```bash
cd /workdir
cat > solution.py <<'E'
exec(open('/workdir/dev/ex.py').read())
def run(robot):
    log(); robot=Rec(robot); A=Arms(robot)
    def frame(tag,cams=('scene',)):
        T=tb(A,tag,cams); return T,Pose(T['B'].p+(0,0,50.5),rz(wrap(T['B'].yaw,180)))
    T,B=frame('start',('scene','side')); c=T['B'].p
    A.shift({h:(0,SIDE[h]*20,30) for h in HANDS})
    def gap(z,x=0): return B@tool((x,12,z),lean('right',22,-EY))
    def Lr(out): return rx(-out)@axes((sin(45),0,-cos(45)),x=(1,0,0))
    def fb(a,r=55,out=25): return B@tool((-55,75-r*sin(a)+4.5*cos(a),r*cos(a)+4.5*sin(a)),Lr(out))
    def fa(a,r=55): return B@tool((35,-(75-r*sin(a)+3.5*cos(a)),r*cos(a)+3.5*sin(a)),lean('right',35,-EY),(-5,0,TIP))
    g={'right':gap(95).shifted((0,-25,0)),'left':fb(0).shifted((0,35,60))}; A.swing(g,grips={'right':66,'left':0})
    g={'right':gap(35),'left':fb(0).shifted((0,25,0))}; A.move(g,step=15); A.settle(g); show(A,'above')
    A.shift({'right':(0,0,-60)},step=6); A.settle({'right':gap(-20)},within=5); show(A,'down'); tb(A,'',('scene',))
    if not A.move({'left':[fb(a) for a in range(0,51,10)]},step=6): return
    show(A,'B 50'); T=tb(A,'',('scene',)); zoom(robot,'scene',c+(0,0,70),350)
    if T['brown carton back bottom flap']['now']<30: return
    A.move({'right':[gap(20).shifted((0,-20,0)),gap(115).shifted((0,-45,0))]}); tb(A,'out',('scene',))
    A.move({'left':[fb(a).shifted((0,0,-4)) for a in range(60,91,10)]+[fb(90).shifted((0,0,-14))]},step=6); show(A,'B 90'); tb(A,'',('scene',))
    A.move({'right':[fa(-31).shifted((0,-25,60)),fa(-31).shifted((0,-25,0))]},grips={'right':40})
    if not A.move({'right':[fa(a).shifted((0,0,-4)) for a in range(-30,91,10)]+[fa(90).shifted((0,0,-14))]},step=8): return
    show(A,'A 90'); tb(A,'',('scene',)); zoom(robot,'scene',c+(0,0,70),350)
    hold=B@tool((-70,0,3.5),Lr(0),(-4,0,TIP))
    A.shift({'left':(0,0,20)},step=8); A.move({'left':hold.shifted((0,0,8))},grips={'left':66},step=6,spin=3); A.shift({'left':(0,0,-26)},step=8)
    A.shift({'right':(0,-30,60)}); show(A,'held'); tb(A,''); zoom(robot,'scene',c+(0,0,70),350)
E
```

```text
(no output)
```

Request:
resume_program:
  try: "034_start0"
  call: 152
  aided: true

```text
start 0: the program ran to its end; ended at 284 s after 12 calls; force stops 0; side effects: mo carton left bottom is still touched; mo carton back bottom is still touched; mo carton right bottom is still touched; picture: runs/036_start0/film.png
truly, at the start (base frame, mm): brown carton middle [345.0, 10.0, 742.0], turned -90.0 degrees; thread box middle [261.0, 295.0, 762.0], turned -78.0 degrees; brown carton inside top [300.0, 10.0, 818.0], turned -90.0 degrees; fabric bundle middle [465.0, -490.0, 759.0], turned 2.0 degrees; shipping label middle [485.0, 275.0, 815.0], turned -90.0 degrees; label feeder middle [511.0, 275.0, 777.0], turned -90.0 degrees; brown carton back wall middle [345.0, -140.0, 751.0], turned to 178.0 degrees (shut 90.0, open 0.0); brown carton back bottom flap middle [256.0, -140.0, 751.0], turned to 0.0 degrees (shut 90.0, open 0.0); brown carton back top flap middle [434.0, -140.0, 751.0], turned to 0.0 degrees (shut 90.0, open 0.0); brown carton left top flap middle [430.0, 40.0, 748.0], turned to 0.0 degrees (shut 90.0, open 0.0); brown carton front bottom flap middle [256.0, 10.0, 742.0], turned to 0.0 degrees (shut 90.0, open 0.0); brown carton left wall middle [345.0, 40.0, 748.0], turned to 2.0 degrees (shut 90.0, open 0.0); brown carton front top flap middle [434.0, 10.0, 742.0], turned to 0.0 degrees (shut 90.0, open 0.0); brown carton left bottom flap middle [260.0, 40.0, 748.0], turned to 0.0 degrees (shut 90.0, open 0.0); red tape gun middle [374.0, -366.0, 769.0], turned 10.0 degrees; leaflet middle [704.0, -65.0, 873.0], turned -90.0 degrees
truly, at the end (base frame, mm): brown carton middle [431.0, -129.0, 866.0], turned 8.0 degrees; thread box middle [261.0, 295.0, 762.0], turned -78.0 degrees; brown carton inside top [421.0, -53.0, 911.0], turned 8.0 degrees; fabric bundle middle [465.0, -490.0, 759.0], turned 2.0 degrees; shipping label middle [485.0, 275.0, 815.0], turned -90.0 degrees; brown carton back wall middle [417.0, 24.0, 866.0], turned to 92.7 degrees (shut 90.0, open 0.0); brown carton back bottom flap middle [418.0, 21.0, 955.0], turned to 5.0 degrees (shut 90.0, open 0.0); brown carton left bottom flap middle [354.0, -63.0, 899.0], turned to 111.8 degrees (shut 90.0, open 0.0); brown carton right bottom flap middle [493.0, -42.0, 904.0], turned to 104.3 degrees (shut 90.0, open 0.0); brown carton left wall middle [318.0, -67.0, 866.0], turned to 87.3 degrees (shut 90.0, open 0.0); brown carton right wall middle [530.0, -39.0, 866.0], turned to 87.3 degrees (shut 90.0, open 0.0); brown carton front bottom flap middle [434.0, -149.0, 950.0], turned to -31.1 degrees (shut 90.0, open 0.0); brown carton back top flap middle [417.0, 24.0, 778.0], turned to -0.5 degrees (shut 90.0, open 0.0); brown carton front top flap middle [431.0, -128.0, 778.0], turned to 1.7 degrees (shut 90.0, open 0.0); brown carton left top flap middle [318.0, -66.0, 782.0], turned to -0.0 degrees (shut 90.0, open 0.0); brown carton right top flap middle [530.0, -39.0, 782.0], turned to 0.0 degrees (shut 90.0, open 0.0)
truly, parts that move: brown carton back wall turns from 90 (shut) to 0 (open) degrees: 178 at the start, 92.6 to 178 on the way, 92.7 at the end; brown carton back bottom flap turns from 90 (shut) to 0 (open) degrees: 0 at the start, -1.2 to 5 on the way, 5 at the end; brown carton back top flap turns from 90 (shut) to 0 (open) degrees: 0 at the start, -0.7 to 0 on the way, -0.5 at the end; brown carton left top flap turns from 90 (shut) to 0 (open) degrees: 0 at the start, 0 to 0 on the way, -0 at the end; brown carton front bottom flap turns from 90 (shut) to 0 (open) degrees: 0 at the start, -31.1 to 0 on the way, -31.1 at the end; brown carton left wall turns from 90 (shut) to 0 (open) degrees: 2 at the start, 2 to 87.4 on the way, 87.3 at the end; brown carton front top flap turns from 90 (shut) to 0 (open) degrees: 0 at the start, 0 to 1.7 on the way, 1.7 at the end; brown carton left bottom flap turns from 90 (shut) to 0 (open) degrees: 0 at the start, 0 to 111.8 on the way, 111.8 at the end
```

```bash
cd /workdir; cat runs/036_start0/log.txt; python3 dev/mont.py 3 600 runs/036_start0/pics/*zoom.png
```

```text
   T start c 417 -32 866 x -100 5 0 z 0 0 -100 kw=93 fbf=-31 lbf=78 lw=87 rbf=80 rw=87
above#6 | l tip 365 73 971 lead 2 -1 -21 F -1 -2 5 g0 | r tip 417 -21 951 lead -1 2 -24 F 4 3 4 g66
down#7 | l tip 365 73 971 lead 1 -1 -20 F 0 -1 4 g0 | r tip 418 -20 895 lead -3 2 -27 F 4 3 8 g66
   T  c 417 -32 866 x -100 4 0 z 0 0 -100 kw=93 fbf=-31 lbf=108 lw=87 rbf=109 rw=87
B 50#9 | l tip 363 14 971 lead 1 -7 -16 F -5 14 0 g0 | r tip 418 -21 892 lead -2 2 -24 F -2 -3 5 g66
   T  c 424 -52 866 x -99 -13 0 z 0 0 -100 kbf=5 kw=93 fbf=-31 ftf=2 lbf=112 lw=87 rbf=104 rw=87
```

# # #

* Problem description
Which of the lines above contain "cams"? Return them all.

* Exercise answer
    def frame(tag,cams=('scene',)):
        T=tb(A,tag,cams); return T,Pose(T['B'].p+(0,0,50.5),rz(wrap(T['B'].yaw,180)))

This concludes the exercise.